Neden olduğunu anlatayım :
Bir kere bizim okulda eğitim tamamen fransızcaydı. Fizik dersi de Fransız sistemine göre işletilirdi ve hocalar o dönemde asla test sistemi ile ilgilenmezdi. Böyle derse gelirler ve garip garip teorik bişeyler filan anlatırlardı, yemin ederim hiç anlamazdım ama inek olduğum için iyi not alırdım.

Neyse Lise 2'de dersaneye başlayınca gördüm ki ben hiçbir şey bilmiyorum, Fizik'de 3-5 doğru ancak yapıyorum çünkü o güne kadar hiç görmemişim test tekniği filan.
Lise 2 öyle geçti. Lise sona geçince mecburen Fizik dersi almam gerekti. Tabi bu işin bir piyasası var ve piyasada da meşhur hocalar var. En meşhuru de Yavuz Hoca.
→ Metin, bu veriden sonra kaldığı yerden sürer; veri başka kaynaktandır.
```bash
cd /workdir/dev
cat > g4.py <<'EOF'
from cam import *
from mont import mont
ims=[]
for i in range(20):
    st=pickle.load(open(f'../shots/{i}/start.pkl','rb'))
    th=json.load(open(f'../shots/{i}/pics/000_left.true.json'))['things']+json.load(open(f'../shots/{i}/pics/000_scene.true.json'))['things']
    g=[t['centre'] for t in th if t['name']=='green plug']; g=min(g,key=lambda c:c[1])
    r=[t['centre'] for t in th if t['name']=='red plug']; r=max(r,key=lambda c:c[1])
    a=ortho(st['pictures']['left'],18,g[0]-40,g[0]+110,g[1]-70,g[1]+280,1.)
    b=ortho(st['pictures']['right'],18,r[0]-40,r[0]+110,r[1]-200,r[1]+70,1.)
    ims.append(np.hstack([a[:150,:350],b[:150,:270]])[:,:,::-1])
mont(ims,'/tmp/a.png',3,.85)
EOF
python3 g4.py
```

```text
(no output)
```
Gittik kapısını çaldık. Ders ücretini öğrendik, o zamanın parası ile 7 milyon.
Bizim maddi durum zaten rezalet, güç bela yaşıyoruz. Annem Yavuz Hoca ile konuştu, bu çocuk çok başarılı ve babası yok, ben zor okutuyorum özel okulda filan dedi ve Yavuz Hoca tüm yıl boyunca benden sadece 4 milyon aldı.
Öyle iyi bir insan ki, görseniz kapısı para basıyor. Hiçbir mecburiyeti yoktu o indirimi yapmaya, sağolsun.
Özel derslere başladık, 5 kişilik gruplar halinde alıyorduk dersleri, 2-3 ay içinde Fiziğim o kadar ilerledi ki, ben bile şaşırdım kaldım. Sonuçta ÖSS'de Fizikten full çektim, ÖYS'de de 25 soruda 2 boş ve 1 yanlışım vardı sadece. İyi denen bir okulu kazandım, bitirdim ve maaşlı memur oldum. Bundan sonraki kısım gayet sıradan :)
Bu son günlerde yaşlandığım için midir nedir, hem aklıma geliyor eskiler: Yavuz Hocam, siz çok iyi bir insan,  komik ve pratik bir öğretmendiniz. Umarım mutlu bir ömür geçirmişsinizdir.